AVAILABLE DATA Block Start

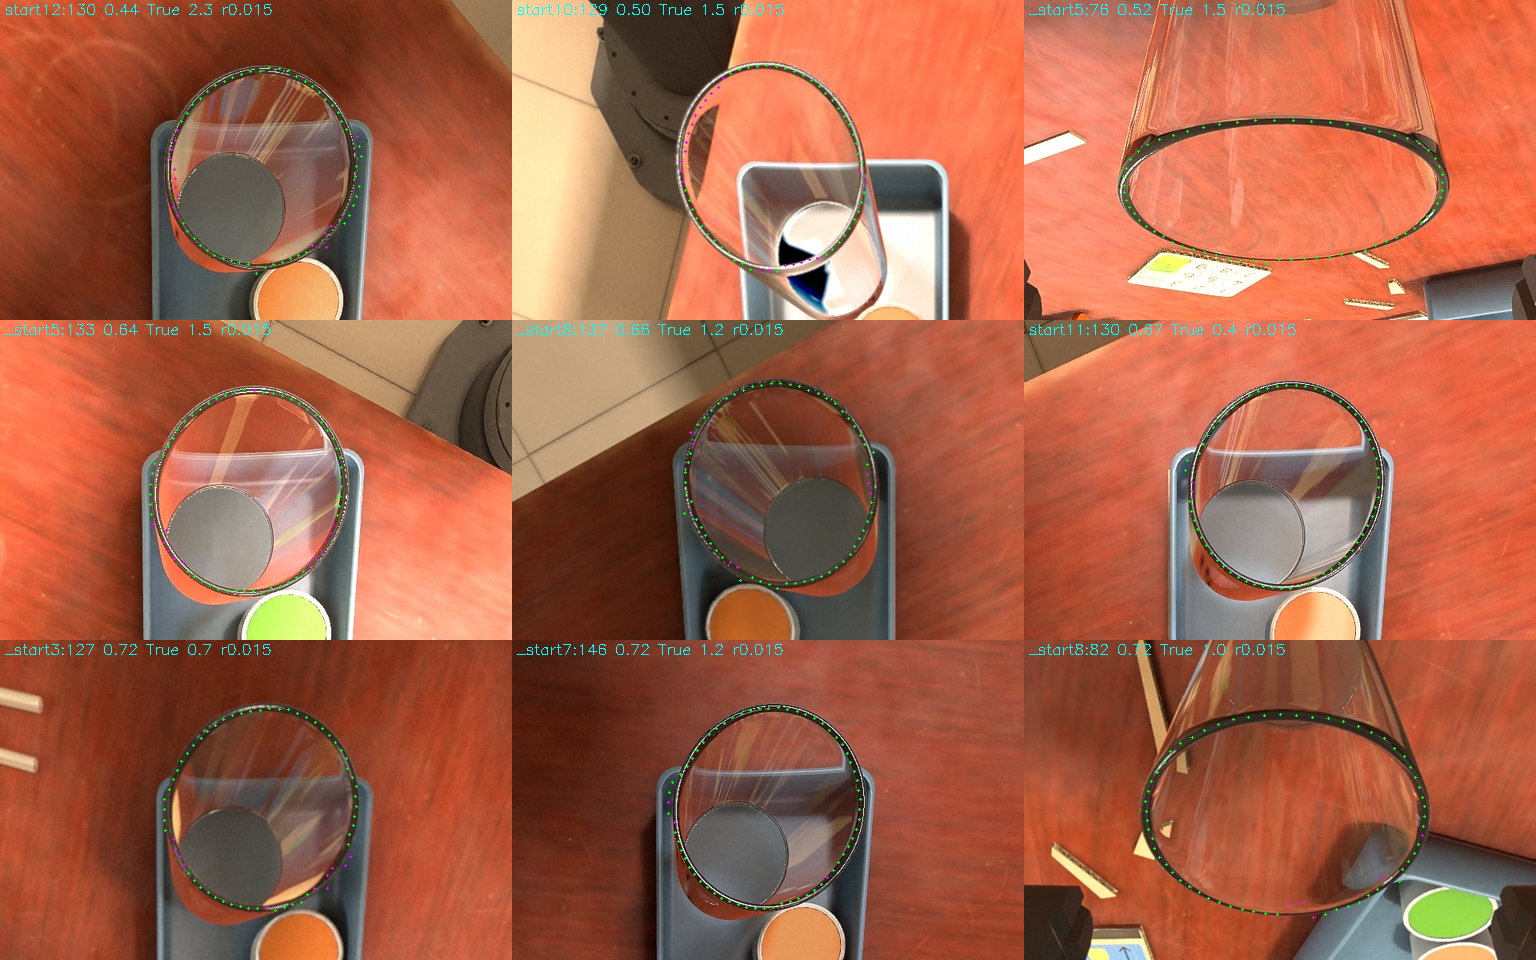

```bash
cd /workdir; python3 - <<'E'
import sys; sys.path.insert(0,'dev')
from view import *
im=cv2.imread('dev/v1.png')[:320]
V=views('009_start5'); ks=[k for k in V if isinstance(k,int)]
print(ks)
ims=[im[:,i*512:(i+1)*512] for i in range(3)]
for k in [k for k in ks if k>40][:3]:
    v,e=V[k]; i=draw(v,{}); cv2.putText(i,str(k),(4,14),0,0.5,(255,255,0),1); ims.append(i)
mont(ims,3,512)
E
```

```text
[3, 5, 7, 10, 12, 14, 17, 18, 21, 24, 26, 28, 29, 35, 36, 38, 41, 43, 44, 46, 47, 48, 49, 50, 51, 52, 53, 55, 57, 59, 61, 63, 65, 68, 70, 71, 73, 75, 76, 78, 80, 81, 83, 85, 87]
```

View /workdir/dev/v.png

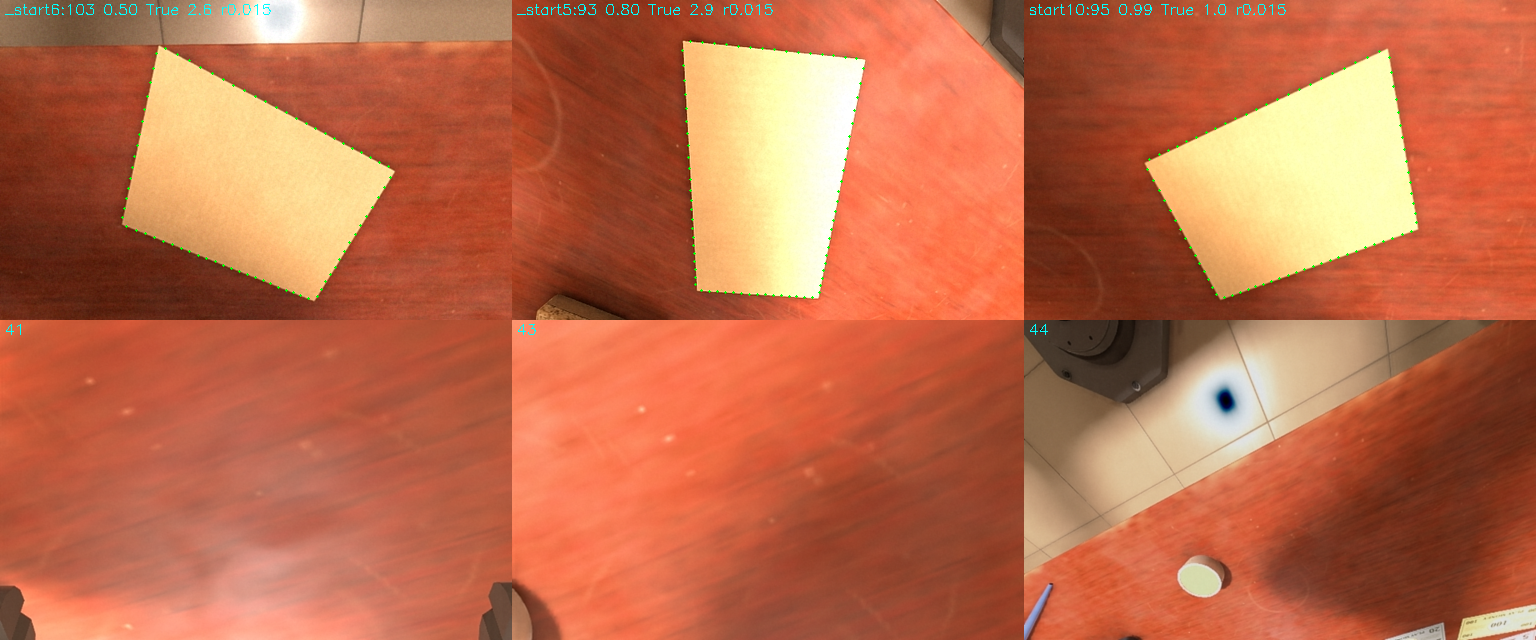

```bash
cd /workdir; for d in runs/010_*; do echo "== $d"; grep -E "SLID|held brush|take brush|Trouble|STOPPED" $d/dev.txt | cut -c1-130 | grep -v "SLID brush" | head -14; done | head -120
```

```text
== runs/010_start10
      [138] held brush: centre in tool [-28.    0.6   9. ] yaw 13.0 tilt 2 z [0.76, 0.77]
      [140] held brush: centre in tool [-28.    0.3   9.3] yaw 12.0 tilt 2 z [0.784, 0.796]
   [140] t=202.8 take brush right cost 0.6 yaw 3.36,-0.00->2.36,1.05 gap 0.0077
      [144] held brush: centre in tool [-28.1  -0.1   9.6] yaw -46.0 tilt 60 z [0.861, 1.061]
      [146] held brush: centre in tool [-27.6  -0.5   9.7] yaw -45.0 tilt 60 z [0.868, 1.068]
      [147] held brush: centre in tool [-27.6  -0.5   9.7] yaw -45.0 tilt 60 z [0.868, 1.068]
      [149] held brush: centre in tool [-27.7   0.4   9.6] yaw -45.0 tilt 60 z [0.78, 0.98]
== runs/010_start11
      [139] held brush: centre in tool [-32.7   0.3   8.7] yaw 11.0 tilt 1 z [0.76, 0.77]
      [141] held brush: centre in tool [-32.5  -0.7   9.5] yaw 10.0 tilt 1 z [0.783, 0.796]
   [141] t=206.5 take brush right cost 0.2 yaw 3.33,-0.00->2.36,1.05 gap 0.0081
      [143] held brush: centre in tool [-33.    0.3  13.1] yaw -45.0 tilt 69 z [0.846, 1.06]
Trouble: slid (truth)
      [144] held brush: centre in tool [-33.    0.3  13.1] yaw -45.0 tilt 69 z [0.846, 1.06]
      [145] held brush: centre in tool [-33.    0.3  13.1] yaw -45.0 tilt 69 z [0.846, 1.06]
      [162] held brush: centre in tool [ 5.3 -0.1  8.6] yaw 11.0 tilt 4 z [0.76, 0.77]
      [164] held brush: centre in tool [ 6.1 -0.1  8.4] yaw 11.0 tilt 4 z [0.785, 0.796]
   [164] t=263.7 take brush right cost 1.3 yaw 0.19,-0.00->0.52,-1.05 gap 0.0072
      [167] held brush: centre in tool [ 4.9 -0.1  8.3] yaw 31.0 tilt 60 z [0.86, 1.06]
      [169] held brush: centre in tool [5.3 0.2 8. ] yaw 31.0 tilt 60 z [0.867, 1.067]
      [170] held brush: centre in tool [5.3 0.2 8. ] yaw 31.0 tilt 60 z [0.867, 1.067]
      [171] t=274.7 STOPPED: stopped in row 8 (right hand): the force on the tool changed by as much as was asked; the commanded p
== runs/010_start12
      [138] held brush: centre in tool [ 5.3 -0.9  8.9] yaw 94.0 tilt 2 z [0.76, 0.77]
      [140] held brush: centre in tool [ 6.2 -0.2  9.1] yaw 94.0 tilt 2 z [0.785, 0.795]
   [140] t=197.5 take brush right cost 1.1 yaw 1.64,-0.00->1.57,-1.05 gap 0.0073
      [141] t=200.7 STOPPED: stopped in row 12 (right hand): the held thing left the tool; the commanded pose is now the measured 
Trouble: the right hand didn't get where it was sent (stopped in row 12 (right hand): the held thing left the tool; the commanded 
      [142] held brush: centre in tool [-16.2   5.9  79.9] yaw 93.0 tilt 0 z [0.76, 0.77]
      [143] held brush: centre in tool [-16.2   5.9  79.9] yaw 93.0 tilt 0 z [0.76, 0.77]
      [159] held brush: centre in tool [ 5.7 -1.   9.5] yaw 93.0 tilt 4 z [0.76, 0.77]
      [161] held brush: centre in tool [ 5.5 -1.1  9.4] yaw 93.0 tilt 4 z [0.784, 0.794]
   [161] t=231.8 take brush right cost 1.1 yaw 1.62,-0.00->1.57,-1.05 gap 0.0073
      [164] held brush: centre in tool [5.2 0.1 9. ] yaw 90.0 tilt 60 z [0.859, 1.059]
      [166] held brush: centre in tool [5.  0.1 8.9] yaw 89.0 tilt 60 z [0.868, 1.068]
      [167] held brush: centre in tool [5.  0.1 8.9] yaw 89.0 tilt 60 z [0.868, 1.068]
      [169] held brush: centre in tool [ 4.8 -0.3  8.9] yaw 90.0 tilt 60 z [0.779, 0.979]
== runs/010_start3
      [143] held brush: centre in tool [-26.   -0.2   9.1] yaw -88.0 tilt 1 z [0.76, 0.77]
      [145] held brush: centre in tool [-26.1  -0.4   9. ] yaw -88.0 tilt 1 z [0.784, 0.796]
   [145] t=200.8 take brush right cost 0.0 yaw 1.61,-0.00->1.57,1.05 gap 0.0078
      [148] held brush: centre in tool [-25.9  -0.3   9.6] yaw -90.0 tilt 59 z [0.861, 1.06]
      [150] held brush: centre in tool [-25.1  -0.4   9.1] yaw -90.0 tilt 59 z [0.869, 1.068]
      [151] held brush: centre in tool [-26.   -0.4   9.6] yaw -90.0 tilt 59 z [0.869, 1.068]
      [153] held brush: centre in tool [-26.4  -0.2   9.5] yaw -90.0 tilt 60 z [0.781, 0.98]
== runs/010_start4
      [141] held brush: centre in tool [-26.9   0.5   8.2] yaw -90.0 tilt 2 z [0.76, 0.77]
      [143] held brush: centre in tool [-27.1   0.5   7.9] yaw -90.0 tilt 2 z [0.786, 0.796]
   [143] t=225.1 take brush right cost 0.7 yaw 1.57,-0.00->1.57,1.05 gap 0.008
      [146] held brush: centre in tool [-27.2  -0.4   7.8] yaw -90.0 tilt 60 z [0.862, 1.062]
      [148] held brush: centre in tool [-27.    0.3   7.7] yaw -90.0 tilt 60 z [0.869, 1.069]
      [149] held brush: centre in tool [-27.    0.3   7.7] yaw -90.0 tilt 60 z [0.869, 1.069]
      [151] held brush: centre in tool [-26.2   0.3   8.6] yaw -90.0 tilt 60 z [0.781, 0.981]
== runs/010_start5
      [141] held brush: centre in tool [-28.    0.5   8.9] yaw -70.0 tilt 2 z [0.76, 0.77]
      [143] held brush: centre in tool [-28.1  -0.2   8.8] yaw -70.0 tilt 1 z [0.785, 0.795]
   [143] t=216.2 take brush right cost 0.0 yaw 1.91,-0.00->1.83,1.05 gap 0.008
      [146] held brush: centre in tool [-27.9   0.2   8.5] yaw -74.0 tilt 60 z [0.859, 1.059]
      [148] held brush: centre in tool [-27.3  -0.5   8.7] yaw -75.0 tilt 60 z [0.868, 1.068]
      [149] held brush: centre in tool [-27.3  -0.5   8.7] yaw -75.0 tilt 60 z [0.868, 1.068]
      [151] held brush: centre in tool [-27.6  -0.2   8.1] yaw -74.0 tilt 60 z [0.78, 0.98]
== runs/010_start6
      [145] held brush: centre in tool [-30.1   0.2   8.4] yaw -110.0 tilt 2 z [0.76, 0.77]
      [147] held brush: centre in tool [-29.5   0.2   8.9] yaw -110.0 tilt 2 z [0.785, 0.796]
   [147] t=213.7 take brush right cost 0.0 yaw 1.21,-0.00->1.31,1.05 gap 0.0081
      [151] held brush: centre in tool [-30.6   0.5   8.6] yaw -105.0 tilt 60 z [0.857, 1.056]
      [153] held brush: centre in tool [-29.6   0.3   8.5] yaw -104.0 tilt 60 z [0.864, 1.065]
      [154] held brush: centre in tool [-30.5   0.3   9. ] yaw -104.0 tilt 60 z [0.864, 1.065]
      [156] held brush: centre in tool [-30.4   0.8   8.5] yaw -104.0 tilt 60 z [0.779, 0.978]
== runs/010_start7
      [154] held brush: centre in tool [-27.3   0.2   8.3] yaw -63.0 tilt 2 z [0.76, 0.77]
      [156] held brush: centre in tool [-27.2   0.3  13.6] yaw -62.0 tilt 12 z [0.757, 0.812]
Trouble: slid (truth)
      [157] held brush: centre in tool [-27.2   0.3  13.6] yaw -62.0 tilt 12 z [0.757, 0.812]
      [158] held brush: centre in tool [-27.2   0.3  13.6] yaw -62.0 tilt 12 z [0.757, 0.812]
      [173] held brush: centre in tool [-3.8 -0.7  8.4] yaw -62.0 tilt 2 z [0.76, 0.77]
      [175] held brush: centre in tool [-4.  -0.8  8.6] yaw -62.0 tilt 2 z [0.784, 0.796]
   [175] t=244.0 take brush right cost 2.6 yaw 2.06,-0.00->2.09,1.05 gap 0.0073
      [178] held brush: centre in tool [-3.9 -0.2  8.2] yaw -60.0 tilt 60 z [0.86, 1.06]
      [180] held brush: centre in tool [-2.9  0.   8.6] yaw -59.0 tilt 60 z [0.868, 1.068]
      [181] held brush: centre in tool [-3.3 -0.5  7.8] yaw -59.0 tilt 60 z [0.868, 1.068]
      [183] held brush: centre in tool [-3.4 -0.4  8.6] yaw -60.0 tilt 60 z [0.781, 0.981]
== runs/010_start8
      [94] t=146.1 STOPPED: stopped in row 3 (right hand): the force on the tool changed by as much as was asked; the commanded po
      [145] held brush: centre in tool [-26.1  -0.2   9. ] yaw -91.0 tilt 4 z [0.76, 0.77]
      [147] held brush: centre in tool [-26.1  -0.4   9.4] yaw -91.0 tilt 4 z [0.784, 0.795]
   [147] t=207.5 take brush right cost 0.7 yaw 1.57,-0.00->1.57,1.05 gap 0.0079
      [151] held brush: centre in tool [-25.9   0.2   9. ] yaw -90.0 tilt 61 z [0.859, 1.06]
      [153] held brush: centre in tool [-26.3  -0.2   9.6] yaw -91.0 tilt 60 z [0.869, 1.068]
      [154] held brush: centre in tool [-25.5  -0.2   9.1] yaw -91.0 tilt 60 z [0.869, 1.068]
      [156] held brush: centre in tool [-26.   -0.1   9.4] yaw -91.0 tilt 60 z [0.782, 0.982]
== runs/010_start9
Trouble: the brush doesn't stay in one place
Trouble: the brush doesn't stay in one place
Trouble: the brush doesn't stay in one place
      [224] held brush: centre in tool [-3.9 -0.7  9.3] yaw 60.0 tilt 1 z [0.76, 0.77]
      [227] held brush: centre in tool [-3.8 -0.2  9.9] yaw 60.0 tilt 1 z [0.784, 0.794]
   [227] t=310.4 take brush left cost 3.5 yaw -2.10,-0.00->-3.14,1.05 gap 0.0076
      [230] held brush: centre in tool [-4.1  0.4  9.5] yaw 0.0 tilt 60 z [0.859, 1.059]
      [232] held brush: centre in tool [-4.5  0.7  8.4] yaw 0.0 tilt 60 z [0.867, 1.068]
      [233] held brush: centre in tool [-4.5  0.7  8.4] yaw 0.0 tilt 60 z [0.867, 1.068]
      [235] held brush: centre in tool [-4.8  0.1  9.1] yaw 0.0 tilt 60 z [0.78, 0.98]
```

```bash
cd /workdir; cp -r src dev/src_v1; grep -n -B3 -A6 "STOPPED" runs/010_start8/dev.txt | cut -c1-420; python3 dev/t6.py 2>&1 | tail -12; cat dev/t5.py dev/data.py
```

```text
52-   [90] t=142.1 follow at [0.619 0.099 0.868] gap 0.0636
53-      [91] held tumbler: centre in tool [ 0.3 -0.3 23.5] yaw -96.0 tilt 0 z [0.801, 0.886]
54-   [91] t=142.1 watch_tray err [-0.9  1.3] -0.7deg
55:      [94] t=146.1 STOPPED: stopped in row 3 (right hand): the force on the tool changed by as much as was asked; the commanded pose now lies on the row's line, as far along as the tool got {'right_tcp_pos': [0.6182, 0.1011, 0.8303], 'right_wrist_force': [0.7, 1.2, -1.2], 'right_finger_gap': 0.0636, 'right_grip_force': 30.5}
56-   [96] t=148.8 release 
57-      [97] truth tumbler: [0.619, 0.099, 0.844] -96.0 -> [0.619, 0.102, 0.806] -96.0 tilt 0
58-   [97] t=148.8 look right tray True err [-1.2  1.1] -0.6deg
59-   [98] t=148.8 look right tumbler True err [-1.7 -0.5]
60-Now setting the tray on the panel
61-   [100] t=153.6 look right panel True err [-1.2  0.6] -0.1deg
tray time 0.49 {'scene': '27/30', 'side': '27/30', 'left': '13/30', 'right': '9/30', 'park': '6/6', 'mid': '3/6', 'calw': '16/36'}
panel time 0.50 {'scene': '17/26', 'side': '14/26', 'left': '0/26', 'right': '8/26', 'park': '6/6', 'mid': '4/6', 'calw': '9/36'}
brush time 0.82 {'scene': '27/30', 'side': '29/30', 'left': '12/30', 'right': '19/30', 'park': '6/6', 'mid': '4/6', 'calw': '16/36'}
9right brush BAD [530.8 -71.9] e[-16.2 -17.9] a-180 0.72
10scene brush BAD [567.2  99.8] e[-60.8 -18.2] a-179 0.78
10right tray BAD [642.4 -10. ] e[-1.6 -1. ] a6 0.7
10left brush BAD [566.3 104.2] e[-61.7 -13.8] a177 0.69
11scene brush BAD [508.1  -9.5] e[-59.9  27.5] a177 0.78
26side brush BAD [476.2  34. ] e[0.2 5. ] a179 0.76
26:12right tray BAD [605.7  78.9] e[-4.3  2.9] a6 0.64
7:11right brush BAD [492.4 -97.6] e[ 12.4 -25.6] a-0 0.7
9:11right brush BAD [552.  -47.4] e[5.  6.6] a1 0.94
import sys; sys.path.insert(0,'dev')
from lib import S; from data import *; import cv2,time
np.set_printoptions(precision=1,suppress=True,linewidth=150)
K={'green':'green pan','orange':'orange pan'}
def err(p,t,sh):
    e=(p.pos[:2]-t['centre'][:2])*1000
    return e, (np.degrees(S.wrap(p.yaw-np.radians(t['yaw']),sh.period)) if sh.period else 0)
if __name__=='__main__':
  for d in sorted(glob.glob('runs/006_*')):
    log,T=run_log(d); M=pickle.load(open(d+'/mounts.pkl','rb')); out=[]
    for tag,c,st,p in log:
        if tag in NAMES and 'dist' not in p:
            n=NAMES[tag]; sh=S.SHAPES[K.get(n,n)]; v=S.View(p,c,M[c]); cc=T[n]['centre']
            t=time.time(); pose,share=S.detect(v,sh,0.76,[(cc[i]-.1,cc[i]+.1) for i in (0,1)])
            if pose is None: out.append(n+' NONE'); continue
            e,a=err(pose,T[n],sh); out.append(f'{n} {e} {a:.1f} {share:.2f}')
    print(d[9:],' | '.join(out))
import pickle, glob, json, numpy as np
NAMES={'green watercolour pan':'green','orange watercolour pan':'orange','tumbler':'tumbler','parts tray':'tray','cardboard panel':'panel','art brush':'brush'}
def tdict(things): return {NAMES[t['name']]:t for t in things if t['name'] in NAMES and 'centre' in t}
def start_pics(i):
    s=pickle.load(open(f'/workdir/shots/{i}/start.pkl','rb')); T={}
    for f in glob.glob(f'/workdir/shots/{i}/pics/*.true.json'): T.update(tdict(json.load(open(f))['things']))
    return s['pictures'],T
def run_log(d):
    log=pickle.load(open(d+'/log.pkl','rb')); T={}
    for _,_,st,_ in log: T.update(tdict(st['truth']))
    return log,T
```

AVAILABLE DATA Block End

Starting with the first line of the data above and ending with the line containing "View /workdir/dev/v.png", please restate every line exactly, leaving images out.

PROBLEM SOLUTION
```bash
cd /workdir; python3 - <<'E'
import sys; sys.path.insert(0,'dev')
from view import *
im=cv2.imread('dev/v1.png')[:320]
V=views('009_start5'); ks=[k for k in V if isinstance(k,int)]
print(ks)
ims=[im[:,i*512:(i+1)*512] for i in range(3)]
for k in [k for k in ks if k>40][:3]:
    v,e=V[k]; i=draw(v,{}); cv2.putText(i,str(k),(4,14),0,0.5,(255,255,0),1); ims.append(i)
mont(ims,3,512)
E
```

```text
[3, 5, 7, 10, 12, 14, 17, 18, 21, 24, 26, 28, 29, 35, 36, 38, 41, 43, 44, 46, 47, 48, 49, 50, 51, 52, 53, 55, 57, 59, 61, 63, 65, 68, 70, 71, 73, 75, 76, 78, 80, 81, 83, 85, 87]
```

View /workdir/dev/v.png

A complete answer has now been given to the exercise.